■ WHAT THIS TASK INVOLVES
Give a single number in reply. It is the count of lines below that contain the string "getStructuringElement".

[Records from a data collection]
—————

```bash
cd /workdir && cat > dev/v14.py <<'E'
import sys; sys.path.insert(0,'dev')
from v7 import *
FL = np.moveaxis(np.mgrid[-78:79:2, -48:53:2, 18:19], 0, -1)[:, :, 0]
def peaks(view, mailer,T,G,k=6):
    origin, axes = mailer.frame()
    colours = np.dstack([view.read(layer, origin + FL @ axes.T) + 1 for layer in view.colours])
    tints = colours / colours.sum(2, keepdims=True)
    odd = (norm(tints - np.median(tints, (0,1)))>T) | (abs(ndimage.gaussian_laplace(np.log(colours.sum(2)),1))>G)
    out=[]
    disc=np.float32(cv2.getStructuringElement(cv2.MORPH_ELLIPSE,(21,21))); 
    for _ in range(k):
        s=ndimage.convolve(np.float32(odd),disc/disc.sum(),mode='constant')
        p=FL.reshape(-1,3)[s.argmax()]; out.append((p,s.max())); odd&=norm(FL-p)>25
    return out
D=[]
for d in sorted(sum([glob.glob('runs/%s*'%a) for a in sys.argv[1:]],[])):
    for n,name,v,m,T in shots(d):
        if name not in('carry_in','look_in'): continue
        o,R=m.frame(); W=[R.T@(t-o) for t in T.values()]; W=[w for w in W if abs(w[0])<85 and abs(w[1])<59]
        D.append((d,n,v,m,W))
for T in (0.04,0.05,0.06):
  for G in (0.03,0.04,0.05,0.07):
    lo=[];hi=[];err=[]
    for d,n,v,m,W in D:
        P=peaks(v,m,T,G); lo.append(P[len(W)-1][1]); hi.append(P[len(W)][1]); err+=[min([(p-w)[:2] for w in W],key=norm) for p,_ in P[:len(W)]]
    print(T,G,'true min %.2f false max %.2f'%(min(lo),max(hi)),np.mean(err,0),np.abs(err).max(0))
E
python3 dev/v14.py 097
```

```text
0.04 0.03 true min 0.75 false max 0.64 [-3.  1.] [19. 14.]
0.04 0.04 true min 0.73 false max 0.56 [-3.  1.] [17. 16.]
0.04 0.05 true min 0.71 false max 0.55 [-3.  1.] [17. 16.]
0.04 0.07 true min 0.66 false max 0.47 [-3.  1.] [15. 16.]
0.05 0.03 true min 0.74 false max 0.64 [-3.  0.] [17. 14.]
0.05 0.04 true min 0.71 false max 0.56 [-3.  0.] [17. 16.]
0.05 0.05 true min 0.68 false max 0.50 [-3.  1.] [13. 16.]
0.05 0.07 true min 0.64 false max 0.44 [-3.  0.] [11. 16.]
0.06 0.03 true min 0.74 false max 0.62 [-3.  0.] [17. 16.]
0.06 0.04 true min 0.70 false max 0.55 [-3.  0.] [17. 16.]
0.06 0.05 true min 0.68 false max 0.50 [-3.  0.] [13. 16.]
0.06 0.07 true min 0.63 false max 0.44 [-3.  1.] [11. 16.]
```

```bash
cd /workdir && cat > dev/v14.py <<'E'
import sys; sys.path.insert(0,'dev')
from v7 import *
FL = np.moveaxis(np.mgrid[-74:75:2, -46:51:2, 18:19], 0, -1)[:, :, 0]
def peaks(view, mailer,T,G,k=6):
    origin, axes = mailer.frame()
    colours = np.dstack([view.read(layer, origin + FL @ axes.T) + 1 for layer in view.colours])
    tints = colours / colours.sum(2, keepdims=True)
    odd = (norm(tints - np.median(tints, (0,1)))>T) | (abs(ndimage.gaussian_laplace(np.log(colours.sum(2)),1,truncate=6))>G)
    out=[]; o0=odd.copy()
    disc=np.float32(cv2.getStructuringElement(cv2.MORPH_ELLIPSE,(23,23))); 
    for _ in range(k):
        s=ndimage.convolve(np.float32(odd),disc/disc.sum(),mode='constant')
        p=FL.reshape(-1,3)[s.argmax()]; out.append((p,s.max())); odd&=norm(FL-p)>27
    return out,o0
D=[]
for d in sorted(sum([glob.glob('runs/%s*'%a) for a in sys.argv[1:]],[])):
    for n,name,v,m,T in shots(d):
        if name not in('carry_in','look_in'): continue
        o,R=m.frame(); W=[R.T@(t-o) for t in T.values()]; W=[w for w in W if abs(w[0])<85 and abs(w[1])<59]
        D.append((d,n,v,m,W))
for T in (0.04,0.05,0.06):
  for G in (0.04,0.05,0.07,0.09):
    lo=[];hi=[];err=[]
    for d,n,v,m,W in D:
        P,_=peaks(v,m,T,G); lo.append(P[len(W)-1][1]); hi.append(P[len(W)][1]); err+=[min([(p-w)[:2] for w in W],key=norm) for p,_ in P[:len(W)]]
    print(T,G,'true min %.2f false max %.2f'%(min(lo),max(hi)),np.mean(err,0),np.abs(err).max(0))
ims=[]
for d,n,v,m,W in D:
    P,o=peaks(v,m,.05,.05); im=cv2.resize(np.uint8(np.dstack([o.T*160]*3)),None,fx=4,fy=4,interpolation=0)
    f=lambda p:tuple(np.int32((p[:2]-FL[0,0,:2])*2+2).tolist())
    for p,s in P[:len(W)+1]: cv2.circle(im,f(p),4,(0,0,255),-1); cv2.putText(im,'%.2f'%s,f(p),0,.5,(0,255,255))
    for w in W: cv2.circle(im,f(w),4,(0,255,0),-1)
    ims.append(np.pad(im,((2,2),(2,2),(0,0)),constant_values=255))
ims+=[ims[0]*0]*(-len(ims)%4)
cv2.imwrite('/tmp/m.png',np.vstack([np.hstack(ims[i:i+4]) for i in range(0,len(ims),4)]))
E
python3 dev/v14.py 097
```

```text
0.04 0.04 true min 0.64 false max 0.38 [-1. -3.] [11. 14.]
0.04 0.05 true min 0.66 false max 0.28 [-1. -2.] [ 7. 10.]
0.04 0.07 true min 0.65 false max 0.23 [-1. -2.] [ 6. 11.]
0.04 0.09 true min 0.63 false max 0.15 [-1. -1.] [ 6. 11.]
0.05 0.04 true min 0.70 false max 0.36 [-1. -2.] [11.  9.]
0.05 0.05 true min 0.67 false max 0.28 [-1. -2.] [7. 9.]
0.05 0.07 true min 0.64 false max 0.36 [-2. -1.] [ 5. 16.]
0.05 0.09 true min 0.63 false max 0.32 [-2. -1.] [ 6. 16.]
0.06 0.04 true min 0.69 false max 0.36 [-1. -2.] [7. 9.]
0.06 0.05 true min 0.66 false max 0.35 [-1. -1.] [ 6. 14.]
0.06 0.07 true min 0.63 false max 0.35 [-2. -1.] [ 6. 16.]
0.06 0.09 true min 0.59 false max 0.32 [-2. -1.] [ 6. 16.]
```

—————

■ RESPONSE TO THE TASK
2